Greg Schneider, executive vice president of the Claims Conference, says the imminent danger facing those thousands is forcing his organization to revisit what it means to provide aid to Holocaust survivors.
“Generally, survivors are living in the United States and Israel, in Canada and Australia, in places that are stable,” he says. “[The war in Ukraine] has forced us to do things that we’ve never done in our past, like sourcing pallets of wholesale food, renting trucks, bringing them in across borders. That’s not something we normally do; we’re normally funders.”
The Claims Conference has helped coordinate advances for concentration-camp survivors in Ukraine on the payments they receive as indemnification from Germany, and has so far assisted with hundreds of evacuations for Holocaust survivors to Israel, Poland, Moldova, and Germany. Meanwhile, the JDC set up two emergency hotlines staffed by Israelis who speak Russian and Ukrainian to facilitate evacuation inquiries and coordinate household-supply deliveries.
“Most of them do not want to leave, they’re not requesting evacuation,” says Deborah Joselow, chief planning officer for UJA, another organization that funds social services for survivors. “They said they lived through a war, and they would rather die in their own beds.”
Survivor Mitzvah Project, a nonprofit that has been working with Eastern European survivors since 2001, has helped 348 survivors across Ukraine, helping to coordinate deliveries of food, medical supplies, and firewood. Volunteers have reported Holocaust survivors taking refuge in bomb shelters and living in areas where pharmacies are closed and where they don’t feel safe going out to get food.

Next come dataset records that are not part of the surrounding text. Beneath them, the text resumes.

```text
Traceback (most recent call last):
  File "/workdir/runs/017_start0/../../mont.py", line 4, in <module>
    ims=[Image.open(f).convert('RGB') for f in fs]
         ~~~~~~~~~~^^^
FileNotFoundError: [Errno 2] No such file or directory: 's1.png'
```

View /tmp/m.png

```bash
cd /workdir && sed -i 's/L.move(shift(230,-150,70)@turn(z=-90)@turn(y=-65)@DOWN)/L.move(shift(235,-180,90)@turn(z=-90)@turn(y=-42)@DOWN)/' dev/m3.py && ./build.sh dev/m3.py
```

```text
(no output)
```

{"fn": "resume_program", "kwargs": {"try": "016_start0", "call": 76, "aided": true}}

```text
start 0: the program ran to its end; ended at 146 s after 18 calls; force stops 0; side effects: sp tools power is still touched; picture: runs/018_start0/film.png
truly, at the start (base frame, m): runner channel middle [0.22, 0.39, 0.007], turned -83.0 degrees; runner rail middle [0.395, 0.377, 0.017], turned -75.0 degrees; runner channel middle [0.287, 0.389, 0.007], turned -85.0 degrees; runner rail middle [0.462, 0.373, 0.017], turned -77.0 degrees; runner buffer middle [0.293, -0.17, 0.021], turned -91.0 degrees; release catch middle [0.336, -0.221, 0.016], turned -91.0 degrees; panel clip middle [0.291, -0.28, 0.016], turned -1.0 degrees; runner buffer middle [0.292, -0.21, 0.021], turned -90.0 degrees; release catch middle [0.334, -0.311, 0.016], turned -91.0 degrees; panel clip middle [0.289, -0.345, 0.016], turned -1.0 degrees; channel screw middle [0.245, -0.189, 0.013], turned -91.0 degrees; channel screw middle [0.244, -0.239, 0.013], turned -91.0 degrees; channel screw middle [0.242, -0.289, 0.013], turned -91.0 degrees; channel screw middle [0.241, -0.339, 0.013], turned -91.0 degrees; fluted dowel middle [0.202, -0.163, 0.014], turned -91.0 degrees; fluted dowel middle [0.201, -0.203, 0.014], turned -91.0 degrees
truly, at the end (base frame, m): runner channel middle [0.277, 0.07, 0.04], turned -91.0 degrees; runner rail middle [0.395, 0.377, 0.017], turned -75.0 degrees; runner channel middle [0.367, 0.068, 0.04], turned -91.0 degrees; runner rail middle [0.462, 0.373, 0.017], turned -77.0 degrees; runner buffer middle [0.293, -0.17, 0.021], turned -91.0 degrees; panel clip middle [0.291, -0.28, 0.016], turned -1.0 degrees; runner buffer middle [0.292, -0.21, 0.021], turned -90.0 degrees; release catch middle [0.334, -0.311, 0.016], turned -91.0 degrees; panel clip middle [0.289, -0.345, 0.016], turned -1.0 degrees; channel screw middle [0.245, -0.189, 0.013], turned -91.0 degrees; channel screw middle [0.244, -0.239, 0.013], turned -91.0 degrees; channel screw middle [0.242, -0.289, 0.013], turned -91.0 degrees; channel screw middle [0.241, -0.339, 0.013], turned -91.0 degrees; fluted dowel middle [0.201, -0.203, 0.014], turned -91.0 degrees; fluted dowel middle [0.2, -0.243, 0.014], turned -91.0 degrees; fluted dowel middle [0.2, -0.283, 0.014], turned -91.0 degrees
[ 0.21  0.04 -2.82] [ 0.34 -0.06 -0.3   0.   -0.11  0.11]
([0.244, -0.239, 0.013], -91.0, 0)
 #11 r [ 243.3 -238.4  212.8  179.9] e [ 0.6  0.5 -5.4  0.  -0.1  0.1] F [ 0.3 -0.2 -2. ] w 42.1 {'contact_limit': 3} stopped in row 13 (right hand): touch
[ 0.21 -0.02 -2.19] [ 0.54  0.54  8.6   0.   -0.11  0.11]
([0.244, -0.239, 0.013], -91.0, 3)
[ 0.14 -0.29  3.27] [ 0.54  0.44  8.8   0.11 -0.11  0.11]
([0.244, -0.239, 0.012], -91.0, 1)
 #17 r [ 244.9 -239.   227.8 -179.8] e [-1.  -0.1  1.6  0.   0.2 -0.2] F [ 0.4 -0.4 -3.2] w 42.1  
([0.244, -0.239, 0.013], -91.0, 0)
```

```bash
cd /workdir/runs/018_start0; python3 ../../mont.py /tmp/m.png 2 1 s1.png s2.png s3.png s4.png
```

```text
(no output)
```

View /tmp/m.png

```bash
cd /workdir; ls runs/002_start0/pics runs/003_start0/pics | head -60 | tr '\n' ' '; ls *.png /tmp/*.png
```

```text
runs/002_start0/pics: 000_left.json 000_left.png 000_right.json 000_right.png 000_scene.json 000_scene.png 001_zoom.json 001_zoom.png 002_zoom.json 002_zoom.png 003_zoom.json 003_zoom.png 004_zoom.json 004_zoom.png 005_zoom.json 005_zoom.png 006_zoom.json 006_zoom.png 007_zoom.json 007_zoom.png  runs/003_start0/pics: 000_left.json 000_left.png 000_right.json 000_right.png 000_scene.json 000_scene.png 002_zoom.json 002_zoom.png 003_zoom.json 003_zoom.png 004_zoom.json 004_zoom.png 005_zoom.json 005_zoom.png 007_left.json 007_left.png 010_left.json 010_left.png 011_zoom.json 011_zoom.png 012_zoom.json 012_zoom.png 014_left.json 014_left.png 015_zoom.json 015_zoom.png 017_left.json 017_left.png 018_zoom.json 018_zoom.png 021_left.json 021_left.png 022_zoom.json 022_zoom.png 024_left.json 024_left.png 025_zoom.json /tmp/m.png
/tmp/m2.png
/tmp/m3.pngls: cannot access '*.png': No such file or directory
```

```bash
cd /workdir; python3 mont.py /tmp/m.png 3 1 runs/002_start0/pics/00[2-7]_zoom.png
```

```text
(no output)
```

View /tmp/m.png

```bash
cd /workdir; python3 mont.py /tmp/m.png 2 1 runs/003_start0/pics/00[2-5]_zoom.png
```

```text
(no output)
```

“We call them all of the time, and we call new ones every day to check on them and see how they’re doing,” says Zane Buzby, founder of the Los Angeles-based Survivor Mitzvah Project. “That’s a very important thing for them, to know they’re not alone and forgotten.”
In the U.S., social-services organizations have found that Holocaust survivors in their communities need special attention at this time as well. Staffers report that Holocaust survivors in general—especially those born in Ukraine—are finding news coverage of the war traumatizing.
“Survivors are reporting to us that they cannot sleep at night as the current war is bringing up severe trauma and triggering PTSD from their wartime experiences,” says Masha Pearl, executive director of The Blue Card, which provides food and financial assistance to Holocaust survivors on or below the poverty line. “They are terrified as they watch the news and are reminded of being sheltered from bombings. They are hounded by the painful memories of cold and starvation.”
In the Chicago suburb of Buffalo Grove, Khana Stolyar, 85, who lived in the Mogilev Podolskiy ghetto in western Ukraine during World War II, worries about relatives who have been living in Ukraine; her brother fled to Moldova after his house was bombed, and she talks to cousins on the phone who tell her they don’t have enough to eat. “When I hear of friends and family that are hungry,” Stolyar tells TIME through Maya Gumirov, who translated and works at CJE SeniorLife, which serves Holocaust survivors in the Chicago area, “it reminds me of being hungry during the war, and I’m heartbroken. It’s very scary.”
In Manhattan, Sami Steigmann, 82, who was born in what’s now the southwestern Ukrainian city of Chernivtsi and survived a labor camp, fears that World War III has already begun. He is afraid of “how far Putin is willing to go,” he says. “That really scares me.”